Collaboration is nothing new. Since the first human settlements, collaboration has been inevitable and compulsive, and has obeyed almost exactly the same honoured structures and hierarchies for centuries. The promise that Wikinomics holds out to much of India and other developing countries is: access to reliable and immediate knowledge. And it is especially empowering where it succeeds in bypassing vested barriers to knowledge.

Even at its most basic, the information-driven "Network Economy" is an invitation to enterprise.

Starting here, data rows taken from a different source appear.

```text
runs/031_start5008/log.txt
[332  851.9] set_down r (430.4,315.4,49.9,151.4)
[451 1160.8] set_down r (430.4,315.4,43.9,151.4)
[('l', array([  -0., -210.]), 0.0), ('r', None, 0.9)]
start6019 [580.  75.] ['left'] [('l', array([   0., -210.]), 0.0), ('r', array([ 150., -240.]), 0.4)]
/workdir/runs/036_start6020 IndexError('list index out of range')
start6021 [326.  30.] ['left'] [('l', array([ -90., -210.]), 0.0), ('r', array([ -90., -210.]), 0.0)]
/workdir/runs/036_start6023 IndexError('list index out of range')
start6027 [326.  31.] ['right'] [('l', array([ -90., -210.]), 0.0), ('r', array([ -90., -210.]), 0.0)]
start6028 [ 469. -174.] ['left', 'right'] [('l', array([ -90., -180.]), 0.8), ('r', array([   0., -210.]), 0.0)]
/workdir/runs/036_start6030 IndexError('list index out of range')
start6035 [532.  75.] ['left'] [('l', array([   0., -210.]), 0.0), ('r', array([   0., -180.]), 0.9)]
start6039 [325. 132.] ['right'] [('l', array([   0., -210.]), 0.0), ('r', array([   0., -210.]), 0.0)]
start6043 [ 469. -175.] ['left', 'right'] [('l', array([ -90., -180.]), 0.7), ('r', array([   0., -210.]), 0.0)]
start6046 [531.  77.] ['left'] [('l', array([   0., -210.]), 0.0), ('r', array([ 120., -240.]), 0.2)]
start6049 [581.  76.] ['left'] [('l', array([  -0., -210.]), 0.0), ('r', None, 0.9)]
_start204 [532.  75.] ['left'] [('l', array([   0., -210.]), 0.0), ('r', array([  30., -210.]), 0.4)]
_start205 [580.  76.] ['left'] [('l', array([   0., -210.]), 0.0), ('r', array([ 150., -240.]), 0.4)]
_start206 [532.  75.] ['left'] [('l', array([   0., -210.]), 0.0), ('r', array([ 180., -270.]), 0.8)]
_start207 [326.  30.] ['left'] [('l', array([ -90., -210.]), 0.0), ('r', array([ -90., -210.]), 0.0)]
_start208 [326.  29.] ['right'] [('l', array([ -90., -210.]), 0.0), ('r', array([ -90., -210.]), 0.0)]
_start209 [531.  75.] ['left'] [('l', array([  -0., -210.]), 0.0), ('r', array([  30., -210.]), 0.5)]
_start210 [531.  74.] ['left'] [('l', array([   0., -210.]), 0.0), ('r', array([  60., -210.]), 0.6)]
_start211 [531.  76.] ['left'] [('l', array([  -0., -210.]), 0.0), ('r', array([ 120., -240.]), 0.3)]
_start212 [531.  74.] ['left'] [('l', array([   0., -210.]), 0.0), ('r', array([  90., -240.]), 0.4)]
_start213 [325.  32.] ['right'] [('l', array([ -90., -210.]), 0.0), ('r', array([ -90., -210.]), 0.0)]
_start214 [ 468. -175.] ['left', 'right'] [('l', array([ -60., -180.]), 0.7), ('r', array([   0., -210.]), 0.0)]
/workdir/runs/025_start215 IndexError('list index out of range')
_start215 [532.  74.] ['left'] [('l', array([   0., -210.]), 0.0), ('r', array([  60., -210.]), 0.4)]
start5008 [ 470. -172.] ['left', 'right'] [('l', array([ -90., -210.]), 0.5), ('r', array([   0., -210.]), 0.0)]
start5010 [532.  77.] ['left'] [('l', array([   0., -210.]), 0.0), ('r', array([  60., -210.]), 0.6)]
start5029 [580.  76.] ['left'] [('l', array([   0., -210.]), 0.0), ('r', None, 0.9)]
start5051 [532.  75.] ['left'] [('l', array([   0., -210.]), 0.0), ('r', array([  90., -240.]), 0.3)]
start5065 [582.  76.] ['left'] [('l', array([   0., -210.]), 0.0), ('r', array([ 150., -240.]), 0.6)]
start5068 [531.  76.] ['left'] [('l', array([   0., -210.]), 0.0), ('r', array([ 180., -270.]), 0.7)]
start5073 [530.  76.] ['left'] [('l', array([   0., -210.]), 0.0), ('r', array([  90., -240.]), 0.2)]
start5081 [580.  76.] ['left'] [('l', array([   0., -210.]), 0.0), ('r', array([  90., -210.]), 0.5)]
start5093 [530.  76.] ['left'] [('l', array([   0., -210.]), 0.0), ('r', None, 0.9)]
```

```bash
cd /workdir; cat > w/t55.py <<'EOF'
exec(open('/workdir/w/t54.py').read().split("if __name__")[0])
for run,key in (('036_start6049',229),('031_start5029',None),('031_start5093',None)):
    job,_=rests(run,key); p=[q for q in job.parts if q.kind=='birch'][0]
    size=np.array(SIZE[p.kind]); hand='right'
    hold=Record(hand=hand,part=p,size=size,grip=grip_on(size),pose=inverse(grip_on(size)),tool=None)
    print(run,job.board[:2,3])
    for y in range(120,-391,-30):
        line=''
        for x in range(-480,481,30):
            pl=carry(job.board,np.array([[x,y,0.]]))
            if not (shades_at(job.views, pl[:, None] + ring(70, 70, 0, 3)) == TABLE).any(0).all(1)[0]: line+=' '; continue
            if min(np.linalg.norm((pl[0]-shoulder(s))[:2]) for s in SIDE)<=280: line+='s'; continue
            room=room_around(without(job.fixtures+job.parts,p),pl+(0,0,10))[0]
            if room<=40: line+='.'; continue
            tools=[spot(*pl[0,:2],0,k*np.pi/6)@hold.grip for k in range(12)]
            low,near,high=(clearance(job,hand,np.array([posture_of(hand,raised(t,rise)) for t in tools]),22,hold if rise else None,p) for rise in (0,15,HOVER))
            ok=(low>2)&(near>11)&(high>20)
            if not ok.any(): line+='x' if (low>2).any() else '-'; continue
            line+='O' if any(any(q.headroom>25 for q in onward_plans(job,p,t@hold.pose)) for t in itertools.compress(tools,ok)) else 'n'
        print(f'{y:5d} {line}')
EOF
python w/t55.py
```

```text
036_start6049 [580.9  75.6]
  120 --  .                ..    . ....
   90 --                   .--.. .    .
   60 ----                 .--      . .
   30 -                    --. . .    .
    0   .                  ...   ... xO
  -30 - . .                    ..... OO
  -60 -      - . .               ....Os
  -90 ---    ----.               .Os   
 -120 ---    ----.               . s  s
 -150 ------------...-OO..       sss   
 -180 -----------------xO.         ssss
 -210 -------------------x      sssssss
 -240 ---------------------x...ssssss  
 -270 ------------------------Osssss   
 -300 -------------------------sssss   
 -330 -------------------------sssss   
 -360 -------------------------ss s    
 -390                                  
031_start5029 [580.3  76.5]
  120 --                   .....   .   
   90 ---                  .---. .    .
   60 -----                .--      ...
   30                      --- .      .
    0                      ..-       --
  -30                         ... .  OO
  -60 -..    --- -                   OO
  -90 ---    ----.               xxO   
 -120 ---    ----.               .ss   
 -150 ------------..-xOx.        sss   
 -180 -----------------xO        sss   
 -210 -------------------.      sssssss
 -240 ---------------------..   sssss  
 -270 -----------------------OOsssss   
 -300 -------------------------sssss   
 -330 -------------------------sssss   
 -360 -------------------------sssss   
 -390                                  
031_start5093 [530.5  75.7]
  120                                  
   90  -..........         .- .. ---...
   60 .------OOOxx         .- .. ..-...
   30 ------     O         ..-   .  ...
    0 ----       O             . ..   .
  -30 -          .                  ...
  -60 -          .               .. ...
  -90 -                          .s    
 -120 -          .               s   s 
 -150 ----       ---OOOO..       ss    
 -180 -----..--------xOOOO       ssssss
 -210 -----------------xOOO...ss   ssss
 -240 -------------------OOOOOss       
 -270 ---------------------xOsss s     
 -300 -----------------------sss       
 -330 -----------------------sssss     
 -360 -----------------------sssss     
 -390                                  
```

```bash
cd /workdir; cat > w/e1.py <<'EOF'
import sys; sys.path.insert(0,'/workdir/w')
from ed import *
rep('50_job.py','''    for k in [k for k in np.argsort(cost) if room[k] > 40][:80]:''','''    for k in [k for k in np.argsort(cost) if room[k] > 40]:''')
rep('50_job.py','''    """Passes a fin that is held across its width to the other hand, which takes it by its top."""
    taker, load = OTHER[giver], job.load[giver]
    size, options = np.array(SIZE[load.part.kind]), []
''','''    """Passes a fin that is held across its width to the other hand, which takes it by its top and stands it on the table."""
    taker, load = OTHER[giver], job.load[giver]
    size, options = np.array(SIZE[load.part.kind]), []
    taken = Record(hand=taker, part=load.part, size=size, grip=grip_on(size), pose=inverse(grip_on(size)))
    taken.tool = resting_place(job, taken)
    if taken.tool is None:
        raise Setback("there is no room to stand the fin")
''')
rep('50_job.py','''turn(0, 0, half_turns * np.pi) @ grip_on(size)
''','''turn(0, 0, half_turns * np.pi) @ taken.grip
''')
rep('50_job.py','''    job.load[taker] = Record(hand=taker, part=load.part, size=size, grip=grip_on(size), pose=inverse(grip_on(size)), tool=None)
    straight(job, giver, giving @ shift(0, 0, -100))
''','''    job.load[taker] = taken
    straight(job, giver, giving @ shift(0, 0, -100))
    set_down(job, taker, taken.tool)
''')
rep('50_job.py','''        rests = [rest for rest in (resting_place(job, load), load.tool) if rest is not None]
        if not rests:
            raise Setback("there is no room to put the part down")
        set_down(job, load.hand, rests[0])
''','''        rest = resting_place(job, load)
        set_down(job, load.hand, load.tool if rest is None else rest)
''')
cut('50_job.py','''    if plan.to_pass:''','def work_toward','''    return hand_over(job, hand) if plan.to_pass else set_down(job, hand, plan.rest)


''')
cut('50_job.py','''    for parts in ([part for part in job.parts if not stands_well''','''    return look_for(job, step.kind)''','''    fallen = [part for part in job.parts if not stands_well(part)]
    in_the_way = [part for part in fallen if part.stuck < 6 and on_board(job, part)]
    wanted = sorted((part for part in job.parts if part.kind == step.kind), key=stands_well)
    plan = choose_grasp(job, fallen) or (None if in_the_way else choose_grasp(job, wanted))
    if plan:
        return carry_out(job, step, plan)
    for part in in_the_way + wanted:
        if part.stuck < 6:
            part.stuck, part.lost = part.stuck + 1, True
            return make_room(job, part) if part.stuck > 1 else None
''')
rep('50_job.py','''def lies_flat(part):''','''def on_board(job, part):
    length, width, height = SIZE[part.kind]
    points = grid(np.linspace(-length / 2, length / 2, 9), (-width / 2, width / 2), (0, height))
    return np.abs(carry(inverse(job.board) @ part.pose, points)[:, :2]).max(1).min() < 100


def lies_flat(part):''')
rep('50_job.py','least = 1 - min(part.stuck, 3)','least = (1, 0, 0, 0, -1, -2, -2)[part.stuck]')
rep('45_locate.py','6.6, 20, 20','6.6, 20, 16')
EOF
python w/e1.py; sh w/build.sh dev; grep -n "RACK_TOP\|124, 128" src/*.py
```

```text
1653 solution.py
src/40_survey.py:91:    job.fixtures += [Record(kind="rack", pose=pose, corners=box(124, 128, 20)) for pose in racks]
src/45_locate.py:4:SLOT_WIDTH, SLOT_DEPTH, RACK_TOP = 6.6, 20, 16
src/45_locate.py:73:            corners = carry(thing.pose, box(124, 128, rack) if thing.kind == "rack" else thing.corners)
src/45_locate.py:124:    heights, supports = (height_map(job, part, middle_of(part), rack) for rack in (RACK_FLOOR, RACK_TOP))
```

A few Indian rural ICT Projects
- Drishtee, Madhya Pradesh: Devised by Satyan Mishra, it is an organisational platform for rural networking and marketing
- e-governance grid, Kerala: State government initiative to provide income and domicile certificates
- eSeva, Andhra Pradesh: State government initiative to provide services ranging from payment of bills to provision of certificates and licences
- Gyandoot, Madhya Pradesh: A network of community Internet centres providing market information, certificates, services for public grievance redressal
- HoneyBee Network: A SRISTI-initiative for documenting grassroots innovations in sustainable natural resource management
- Information Village Project, Pondicherry: Set up by the MS Swaminathan Research Foundation, the project creates an information network of villages using wired and wireless technology
- TaraHaat: A joint DA-TARA initiative, this is an information portal that supports a network of village centres throughout the country


Scaling Up The Mobile For The Rural User
ekgaon's CAM is a project to digitise paper-based records using a camera-equipped mobile phone as an image-capturing and data-entry device. It is aimed at self-help financing federations, banks, and NGOs, allowing them to access and retrieve recorded financial information whenever required. A 2008 Stockholm Challenge Award finalist, the CAM Microfinance Management System hopes to extend to providing real-time market information on agri-products and other commodities.